Everyone likes BBQ. I know that’a generalized statement and I can hear people out there saying, “You can’t say that! What about vegetarians and vegans?”

Me and my Brinkmann

Me and my Brinkmann

Yeah, guess what, they aren’t reading this article, so pipe down. True, not everyone likes BBQ, but they should. It’s like bacon and butter. I guess I”m partial to ‘Bs’ or something, Bivans, BBQ, bacon, butter, and oh yeah, don’t forget beer, bourbon and biscuits. All good things.

As most of you know, I’m from the South, North Carolina actually. And down there—I now live in Yankeeland, MN—we make real BBQ. Now don’t get me wrong. There are plenty of lame-assed bbq joints in the South too, but there’s usually one good one around, though I think even some of those are slippin’.

In fact, when I was down to visit in March, my girlfriend, her son, and my parents and I all took the pilgrimage out to B’s BBQ, in Greenville, N.C. Yeah, more B’s, I know. Now B’s is one of those bbq joints, in a cinderblock shack, outside of town, with smoke pouring out of the tin covered pit area in the back, a few old oak trees surrounding the crumbling parking lot. A creaking screen door is attached, kind of crooked like to the front of the building, supposedly to keep out flies, skeeters, and the like, but I don’t think it does. The place has been there so long that they named the road after it: B’s BBQ Road. I’m not kidding; look it up on Google maps.

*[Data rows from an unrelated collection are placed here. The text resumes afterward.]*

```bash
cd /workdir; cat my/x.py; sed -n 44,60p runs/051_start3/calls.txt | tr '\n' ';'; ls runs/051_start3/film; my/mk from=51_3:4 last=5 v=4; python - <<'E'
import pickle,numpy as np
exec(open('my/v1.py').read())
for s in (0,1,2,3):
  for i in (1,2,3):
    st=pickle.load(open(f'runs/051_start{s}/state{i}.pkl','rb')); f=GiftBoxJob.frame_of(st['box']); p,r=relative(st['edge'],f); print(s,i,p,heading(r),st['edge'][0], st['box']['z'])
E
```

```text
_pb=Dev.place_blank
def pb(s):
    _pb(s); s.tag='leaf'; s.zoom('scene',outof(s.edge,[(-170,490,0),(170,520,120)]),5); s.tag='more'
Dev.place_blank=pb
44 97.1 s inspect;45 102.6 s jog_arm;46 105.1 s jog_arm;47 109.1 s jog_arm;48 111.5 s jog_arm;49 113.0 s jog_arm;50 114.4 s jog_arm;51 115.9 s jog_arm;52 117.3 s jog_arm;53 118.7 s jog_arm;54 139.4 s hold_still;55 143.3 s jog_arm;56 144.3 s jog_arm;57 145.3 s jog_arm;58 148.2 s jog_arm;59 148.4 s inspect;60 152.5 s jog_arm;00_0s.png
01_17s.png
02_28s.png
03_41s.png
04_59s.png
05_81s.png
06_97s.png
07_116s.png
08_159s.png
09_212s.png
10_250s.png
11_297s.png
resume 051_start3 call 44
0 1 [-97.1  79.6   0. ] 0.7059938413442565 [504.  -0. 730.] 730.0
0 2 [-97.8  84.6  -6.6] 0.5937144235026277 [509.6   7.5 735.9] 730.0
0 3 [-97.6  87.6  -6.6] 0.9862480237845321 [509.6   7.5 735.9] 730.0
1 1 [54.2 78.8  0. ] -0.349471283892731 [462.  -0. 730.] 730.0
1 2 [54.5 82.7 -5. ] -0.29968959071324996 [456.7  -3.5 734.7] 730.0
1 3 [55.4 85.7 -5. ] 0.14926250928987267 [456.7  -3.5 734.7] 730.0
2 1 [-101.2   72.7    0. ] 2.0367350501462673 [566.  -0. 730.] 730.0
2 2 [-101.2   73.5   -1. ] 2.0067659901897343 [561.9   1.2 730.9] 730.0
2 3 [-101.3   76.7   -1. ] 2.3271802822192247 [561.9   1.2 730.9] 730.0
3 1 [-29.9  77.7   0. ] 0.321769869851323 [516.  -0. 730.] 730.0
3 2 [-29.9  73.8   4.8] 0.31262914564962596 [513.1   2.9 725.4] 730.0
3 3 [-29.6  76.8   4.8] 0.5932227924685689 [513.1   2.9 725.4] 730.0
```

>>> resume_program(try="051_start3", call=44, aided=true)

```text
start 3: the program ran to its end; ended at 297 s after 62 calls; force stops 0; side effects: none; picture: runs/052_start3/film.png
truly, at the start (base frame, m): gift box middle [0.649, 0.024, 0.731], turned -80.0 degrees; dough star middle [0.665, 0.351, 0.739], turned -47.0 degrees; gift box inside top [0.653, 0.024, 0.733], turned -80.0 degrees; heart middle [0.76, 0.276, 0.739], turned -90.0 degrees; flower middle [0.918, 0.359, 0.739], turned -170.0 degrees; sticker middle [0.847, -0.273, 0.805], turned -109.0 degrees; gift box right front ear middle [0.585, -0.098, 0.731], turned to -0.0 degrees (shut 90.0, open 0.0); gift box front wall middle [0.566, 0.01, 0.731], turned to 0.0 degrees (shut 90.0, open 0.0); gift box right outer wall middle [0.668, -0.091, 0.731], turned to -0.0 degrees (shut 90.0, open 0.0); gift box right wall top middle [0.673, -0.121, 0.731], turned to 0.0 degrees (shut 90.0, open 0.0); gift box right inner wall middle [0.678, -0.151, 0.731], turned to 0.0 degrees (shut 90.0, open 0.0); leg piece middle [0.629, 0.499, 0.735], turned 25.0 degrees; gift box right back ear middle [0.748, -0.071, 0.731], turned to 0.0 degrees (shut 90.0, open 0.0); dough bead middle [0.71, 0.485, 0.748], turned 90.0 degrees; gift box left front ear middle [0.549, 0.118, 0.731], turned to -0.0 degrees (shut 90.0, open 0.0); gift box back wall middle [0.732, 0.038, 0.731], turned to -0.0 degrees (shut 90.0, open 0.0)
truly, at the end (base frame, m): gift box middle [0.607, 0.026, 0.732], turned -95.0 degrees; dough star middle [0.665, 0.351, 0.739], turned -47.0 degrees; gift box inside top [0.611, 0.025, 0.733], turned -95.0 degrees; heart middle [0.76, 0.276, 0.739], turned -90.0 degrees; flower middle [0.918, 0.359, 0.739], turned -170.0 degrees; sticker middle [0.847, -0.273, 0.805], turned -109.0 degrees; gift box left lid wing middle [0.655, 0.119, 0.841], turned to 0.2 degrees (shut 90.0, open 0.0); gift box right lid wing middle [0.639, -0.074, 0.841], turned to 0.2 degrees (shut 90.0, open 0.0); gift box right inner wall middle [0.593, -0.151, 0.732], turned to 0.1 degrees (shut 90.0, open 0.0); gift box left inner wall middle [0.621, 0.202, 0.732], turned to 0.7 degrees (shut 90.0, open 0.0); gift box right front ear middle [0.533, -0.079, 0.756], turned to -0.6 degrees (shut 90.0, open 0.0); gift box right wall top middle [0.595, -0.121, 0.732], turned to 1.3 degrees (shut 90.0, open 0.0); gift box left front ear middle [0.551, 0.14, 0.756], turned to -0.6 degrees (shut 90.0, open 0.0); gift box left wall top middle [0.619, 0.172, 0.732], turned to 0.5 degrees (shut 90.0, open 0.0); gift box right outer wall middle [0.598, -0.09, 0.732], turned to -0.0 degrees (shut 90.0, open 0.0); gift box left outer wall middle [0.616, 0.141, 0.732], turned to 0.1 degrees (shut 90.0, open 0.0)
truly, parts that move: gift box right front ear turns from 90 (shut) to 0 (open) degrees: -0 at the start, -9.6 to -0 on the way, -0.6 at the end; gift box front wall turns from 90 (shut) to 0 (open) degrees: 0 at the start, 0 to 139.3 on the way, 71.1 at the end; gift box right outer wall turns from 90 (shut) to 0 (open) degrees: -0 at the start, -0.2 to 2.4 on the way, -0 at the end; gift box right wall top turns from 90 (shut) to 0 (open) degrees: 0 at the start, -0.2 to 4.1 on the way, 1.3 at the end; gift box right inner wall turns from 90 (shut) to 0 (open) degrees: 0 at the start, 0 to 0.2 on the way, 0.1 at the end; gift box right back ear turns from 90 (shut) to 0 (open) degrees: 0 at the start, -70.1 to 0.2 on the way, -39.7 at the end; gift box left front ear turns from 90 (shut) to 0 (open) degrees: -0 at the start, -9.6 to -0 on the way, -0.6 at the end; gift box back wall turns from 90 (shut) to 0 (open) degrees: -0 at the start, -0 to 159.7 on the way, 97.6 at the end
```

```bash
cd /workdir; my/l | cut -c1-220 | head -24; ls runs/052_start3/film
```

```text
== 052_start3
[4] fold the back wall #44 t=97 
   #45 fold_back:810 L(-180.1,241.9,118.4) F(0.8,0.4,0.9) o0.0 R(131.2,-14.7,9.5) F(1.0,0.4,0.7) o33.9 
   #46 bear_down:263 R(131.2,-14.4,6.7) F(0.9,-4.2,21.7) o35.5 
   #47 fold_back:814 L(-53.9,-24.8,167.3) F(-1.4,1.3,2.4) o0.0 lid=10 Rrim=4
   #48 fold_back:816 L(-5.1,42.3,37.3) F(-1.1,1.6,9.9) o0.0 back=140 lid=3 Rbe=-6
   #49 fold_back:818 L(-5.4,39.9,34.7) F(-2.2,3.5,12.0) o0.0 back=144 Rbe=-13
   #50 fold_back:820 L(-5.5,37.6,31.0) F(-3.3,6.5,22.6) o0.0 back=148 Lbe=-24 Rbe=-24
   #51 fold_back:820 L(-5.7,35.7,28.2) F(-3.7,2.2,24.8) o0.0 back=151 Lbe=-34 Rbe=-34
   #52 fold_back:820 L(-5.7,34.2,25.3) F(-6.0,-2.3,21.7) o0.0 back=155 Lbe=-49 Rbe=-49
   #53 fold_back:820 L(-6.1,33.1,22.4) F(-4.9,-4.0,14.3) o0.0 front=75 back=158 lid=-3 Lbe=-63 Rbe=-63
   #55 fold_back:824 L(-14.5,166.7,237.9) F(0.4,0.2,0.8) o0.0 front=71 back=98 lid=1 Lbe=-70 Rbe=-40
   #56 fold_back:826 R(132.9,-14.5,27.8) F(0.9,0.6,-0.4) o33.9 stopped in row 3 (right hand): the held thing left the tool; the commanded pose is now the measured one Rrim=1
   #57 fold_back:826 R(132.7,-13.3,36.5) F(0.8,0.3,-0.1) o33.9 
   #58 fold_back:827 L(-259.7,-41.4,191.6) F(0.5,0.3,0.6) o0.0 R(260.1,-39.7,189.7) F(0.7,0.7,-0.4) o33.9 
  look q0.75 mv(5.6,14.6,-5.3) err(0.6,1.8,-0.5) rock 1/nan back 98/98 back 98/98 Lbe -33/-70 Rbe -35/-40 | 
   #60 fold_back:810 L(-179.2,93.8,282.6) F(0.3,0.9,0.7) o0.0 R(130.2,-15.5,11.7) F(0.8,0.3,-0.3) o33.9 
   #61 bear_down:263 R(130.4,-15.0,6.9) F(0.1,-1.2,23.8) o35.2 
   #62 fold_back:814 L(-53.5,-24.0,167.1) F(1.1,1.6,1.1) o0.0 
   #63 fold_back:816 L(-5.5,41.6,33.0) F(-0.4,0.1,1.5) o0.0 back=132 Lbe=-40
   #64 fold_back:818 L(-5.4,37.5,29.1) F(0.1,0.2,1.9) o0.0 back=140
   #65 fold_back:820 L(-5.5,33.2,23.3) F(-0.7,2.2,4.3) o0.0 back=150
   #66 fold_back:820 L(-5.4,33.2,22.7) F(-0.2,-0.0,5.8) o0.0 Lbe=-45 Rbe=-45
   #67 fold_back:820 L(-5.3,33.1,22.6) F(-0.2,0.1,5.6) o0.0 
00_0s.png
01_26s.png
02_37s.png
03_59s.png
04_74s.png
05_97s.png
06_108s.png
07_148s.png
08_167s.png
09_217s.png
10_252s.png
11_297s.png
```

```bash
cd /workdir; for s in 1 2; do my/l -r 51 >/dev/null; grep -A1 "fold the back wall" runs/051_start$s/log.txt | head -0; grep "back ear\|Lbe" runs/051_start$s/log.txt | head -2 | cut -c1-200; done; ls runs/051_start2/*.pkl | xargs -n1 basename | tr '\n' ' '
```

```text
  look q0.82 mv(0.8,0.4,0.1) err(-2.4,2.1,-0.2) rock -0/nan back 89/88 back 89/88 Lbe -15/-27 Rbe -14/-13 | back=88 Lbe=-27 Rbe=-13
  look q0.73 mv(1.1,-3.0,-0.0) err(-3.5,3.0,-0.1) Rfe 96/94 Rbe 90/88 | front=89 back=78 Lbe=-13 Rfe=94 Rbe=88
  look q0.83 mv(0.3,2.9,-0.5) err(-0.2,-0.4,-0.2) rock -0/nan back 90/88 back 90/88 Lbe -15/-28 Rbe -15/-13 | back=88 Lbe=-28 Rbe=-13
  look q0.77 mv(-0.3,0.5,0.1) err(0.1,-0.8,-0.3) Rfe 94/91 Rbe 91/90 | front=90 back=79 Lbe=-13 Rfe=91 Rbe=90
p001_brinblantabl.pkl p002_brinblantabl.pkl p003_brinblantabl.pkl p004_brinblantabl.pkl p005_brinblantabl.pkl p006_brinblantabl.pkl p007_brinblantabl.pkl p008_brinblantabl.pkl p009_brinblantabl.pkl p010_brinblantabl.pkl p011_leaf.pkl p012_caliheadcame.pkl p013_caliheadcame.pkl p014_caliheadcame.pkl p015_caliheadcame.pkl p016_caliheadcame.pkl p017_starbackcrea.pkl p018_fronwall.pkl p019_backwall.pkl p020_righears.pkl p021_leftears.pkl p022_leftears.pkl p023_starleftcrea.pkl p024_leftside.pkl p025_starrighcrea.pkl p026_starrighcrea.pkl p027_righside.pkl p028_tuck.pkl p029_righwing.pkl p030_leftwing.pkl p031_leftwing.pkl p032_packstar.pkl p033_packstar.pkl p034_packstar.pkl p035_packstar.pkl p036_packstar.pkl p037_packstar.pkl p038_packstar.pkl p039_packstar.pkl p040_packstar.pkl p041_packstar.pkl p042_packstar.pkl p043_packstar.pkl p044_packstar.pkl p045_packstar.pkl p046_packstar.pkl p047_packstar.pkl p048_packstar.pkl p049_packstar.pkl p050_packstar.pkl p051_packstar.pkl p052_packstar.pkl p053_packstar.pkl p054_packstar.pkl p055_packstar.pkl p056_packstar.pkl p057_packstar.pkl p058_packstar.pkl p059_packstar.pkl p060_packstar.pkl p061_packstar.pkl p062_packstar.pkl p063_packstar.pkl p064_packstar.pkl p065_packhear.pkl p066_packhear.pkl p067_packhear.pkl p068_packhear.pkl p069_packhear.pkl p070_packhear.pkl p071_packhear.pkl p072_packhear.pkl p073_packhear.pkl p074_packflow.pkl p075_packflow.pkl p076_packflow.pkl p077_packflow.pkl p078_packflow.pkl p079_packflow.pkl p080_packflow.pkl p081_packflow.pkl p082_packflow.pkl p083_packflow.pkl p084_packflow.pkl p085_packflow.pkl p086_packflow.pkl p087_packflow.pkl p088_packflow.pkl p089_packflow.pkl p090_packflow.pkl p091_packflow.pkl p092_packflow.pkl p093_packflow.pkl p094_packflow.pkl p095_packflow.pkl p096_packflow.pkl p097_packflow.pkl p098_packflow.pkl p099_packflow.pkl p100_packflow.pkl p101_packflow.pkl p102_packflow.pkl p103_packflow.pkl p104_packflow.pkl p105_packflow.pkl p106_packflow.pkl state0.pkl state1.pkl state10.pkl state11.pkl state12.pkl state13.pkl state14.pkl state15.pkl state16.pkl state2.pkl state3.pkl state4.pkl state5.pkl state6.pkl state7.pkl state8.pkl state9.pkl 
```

Everyone in the area knows B’s. They’ve been there since the Ice Age I think. Every time ESPN comes to town to cover an East Carolina Football game, the crew makes the pilgrimage out B’s BBQ Road, to eat some BBQ, but about half the time they show up late. You see B’s closes when they run out of food, and they do that often. Now that should be a good sign, and not long ago it was. But when we went this spring, the bbq was mediocre at best, too much like most of the other ‘famous’ joints in the county. Maybe I just remember it being better. I don’t know. It was a bit watery, which means it was allowed to ‘steam’, or had steam applied to it at some point, probably in the storage process, if not before.

Lesson one. Never, ever, ever, allow your bbq to ‘steam’. Now I’m talking about making pulled pork today. We’ll talk about ribs, brisket and other things in another article, but for now, we’re gonna stick to pulled pork, and for simplicity’s sake, we’re going to stick to a pork shoulder, not the entire pig, like we make it in Eastern N.C. But NO MATTER WHAT you are BBQing, you must NEVER let water get near that meat. NEVER. Got it? If you do, you are going to ruin it. Yeah, I know, your uncle, who made the ‘best ribs ever’ used to boil them, or put them in foil, or some such thing, and they were ‘awesome’! They fell off the bone, yadda, yadda. The reason you think they were the best, is mostly because you really loved your uncle, or you’ve never actually had ribs or pulled pork that haven’t been subjected to steam.

Up here in Yankeeland, there are quite a few ‘bbq’ joints. They pretty much all suck. They serve up this ‘moist’, translate, ’steamed’ pork, slathered in their over-sweet, tomato-y sauce and call it pulled pork bbq. And yes, I’m using lower case and upper case letters, on purpose. BBQ is real, bbq isn’t. If you HAVE to put sauce on it, it’s not BBQ, it’s bbq.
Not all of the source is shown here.